Opinión
Las viejas costumbres políticas vs. la era digital
Las campañas políticas, para lograr sus objetivos, actualmente están echando mano de la principal herramienta de comunicación masiva que invadió al mundo.
Mucho antes de la pandemia, escribí un artículo sobre la digitalización de la justicia, en el que afirmaba que los millones y millones de pesos destinados a ese menester eran perdidos; en la Dirección Ejecutiva de Administración Judicial se gastaron presupuestos enteros y jamás avanzaron, por lo que propuse en varios escenarios que bastaba un correo electrónico asignado a cada juzgado promiscuo, municipal, de circuito, tribunal o Corte, en cada despacho judicial, en cada fiscalía, en cada procuraduría, para lograr ese objetivo de conectar al ciudadano y a los abogados litigantes con la Rama Judicial.
Llegó la pandemia y la única manera que encontró el gobierno de turno fue acudir a un correo electrónico para que la justicia no se paralizara, con lo cual, los usuarios y abogados asistíamos a las distintas diligencias judiciales para que los conflictos cotidianos fueran resueltos por un juez. En muchas jurisdicciones, a la fecha y por fortuna, se continúa con esa práctica que nos favorece a todos.
Ahora, en precampaña electoral me surge la siguiente pregunta: ¿será que la era digital, las redes sociales, la virtualidad y las nuevas tecnologías suplirán al tamal, a la teja, a los 50 o 100 mil o 250 mil pesos que pagan ciertos políticos para lograr el voto ciudadano?
Hay regiones donde la gente, sin sonrojarse, dice: “A mí me traen los pesitos y yo pongo 20 votos, de lo contrario, que ni se aparezcan por acá”. Esa es una dimensión de nuestra deteriorada cultura y ejercicio de los derechos políticos ciudadanos.
Otra dimensión consiste en la promesa que un candidato les puede hacer a los líderes comunales y políticos para que estos tengan bajo su égida grupos de 500, 2.000, 3.000, etc., por los que cobran ciertas cantidades de dinero transportadas en tulas, o para un cargo local o regional en el que ponen un representante del grupo y este saca en los cuatro años siguientes el costo de cada voto de sus sufragantes, con lo cual, los líderes adquieren poder.
Esta es la realidad de la política que debe proscribirse tajantemente de nuestra costumbre electoral, porque si no se hace, nuestra democracia se debilita.
Solamente miremos hacia las diversas manifestaciones realizadas por el Gobierno en las que los asistentes terminan confesando que acudieron porque les pagaron. Esa es la más perversa expresión de la democracia, del poder del pueblo, del constituyente primario.
También existe el ciudadano y el líder que se compromete con un candidato únicamente porque se convence de las propuestas, del discurso, del mensaje que expresa un cambio real al desgobierno, a la destrucción de las instituciones, a la desobediencia de los fallos judiciales, a la anarquía y la hecatombe de un país.
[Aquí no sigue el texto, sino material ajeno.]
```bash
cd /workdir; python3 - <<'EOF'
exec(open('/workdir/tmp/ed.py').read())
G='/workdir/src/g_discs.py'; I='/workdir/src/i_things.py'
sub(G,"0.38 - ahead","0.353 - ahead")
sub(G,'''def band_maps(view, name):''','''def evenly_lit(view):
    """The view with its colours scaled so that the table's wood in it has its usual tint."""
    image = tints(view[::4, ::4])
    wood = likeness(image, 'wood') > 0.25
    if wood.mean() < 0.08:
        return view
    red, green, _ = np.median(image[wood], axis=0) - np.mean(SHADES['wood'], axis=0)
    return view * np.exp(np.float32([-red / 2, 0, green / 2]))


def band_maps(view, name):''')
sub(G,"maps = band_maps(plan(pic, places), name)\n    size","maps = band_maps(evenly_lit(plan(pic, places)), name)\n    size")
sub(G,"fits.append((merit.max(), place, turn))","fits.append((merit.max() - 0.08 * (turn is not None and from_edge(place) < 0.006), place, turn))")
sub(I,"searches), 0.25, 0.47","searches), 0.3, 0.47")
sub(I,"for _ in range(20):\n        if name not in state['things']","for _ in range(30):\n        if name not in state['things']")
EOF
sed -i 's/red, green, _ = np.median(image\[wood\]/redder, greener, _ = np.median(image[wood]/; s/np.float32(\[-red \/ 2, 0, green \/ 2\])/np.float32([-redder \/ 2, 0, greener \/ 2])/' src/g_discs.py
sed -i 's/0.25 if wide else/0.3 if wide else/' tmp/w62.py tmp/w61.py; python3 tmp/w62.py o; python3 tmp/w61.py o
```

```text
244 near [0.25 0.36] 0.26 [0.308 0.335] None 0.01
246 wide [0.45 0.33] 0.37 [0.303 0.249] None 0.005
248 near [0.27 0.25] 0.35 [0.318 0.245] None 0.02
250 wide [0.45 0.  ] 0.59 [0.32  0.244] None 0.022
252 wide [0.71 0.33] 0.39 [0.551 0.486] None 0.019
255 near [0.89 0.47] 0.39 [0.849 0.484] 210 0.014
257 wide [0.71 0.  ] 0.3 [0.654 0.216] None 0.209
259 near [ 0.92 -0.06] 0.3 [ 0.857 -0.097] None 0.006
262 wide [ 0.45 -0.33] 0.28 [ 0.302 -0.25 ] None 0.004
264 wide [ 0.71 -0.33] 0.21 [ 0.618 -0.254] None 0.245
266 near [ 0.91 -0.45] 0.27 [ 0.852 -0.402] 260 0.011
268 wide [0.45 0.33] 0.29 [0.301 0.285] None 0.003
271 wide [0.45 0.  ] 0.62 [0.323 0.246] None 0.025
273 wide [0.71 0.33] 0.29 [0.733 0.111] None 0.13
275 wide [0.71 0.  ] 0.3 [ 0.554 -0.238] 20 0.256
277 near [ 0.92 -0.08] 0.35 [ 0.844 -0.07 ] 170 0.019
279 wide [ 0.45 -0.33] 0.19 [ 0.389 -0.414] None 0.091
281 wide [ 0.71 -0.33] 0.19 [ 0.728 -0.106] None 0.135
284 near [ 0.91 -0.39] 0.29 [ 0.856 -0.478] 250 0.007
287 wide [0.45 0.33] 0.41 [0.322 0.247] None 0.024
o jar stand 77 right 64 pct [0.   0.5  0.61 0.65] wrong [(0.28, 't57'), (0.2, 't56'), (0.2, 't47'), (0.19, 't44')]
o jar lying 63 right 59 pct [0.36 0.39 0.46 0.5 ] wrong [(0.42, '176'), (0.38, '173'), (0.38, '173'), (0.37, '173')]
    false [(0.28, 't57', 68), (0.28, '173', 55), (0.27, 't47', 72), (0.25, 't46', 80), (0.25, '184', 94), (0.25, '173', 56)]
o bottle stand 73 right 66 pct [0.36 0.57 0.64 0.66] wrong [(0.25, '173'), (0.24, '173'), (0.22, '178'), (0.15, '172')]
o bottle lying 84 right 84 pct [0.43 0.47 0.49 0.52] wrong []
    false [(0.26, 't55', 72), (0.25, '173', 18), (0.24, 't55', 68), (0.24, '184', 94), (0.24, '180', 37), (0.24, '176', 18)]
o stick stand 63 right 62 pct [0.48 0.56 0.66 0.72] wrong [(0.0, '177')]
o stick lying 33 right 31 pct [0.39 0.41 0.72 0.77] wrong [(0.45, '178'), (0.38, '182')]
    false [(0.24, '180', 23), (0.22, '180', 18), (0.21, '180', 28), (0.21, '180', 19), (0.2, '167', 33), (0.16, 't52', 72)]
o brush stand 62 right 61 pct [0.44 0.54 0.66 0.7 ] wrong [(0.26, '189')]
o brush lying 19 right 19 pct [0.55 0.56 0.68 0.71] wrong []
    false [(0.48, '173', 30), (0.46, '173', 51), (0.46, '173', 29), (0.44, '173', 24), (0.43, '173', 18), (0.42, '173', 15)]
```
Las campañas políticas, para lograr sus objetivos, actualmente están echando mano de la principal herramienta de comunicación masiva que invadió al mundo. Nosotros, las personas de cierta edad, quedamos por fuera de muchos privilegios y facilidades que tienen nuestros hijos; parecemos ignorantes ante la avalancha de beneficios que día a día salen, sin contar con el manejo de la inteligencia artificial, que también trae sus consecuencias funestas.
Mientras que en mi juventud me iba todas las tardes a la biblioteca del colegio a leer los libros de la Primera y Segunda Guerra Mundial, de los zares de Rusia, de los emperadores romanos, de Julio Verne, ahora los jóvenes solamente buscan en IA y ella, su nueva mejor amiga, piensa y actúa por ellos, quienes al son de una canción de Bad Bunny esperan calladamente. Ababababububababababa. No sé si esa expresión dantesca del cantante portorriqueño va con tilde final o no.
Le están apostando hoy a que los mensajes políticos calen en la juventud y en las personas habilitadas para votar, aunque, en mi ortodoxia electoral —de la que poco sé porque me dediqué al litigio y a la opinión—, considero que los candidatos no pueden dejar pasar por alto lo que al pueblo le gusta: tocar al candidato, untarse de él, tomarse la foto, servirle una lechona hecha por la líder barrial o un tamal tolimense o santandereano o un cocido boyacense.
La mejor fórmula es la mixtura entre una y otra forma de hacer política.